钱兴运看着她,眼泪一颗一颗地掉下来,但她把陈幸拉进怀里,抱得很紧。中午,两个人简单吃了点东西,然后又去了宠物医院。六六比上午精神了很多,看到她们就喵喵叫,还用脑袋蹭笼子的栏杆。医生说可以进去看看它,钱兴运第一个冲进去,把六六从笼子里抱出来,贴在脸上。
“六六,你吓死妈妈了。以后不许乱跑了,知道吗?”
六六喵了一声,伸出舌头舔了舔她的手指。
下午,她们在公司处理了一些紧急的工作。五点半,两个人准时下班,一起去宠物医院看六六。医生说六六的情况很好,明天上午就可以出院了。

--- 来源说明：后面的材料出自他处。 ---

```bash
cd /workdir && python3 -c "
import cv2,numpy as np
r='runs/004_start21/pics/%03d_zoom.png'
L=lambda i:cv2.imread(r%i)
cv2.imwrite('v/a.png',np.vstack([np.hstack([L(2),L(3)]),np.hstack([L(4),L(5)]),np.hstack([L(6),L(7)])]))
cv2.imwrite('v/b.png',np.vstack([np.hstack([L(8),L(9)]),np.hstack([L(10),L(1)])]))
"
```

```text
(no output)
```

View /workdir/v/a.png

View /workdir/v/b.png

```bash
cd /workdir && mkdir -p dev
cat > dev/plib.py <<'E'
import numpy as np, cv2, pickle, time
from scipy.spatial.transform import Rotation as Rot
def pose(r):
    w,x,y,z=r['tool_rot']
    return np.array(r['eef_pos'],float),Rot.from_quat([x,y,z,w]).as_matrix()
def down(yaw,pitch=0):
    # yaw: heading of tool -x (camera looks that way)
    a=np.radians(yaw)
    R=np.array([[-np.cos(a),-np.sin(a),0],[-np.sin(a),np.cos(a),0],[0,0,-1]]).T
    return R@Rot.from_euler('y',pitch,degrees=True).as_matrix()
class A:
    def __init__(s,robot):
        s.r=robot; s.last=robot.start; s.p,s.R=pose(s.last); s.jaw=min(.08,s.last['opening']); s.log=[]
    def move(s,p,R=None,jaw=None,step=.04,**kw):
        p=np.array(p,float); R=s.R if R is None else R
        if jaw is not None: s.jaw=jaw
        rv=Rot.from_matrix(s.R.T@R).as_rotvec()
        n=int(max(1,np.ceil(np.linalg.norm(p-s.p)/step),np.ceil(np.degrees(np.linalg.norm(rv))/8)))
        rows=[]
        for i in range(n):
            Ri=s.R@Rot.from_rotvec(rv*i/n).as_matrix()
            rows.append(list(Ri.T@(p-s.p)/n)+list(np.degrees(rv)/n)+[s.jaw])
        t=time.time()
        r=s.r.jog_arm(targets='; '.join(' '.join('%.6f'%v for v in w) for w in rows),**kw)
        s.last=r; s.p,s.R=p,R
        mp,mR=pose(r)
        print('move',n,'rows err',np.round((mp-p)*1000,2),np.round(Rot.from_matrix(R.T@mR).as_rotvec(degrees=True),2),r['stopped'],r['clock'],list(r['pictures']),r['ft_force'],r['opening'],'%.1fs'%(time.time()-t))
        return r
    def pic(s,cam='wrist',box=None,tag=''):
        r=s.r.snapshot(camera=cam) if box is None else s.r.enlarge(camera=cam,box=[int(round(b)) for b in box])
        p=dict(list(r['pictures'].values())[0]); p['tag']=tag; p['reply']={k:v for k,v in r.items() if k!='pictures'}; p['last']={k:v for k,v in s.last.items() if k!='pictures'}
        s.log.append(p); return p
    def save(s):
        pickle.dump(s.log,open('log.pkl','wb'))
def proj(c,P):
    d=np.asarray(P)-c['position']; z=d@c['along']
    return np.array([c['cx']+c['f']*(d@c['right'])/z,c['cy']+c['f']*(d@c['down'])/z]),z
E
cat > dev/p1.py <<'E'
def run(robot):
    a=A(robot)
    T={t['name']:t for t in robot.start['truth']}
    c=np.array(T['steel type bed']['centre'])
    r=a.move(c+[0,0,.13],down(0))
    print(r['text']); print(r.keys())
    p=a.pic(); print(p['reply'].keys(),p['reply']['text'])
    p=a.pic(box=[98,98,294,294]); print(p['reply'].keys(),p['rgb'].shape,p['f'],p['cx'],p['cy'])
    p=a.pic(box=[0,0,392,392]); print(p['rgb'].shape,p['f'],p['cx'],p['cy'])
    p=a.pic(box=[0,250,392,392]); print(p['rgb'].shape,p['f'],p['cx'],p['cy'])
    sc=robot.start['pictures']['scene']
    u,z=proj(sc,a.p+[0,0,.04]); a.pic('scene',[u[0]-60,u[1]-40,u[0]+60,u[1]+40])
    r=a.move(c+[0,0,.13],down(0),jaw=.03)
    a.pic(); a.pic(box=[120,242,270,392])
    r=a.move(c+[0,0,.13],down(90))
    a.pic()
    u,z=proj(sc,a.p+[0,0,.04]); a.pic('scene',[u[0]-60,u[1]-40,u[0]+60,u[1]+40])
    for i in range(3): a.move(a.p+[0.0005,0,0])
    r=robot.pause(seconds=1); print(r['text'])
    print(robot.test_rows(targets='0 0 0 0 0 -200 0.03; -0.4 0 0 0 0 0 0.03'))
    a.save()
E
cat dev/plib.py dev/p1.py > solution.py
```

晚上,陈幸躺在自己床上,翻来覆去睡不着。她拿起手机,看到钱兴运发来的一条消息,是一张照片,拍的是她早上给六六准备的那个猫粮碗,洗得干干净净,放在阳台上晾干。配文是:“明天就能用上了。”
陈幸回复道:“明天我去接六六,你在家准备它的窝。”
“好。窝我早就准备好了,在我卧室的角落,是一个橘色的猫窝,上面有鱼的图案。”
“你什么时候买的?”
“六月六日那天下午。遇到你之后,我去宠物店买的。”
陈幸看着这行字,眼眶发热。六月六日,她们重逢的那一天,钱兴运就去买了猫窝。那时候她们还没有在一起,但钱兴运已经做好了准备。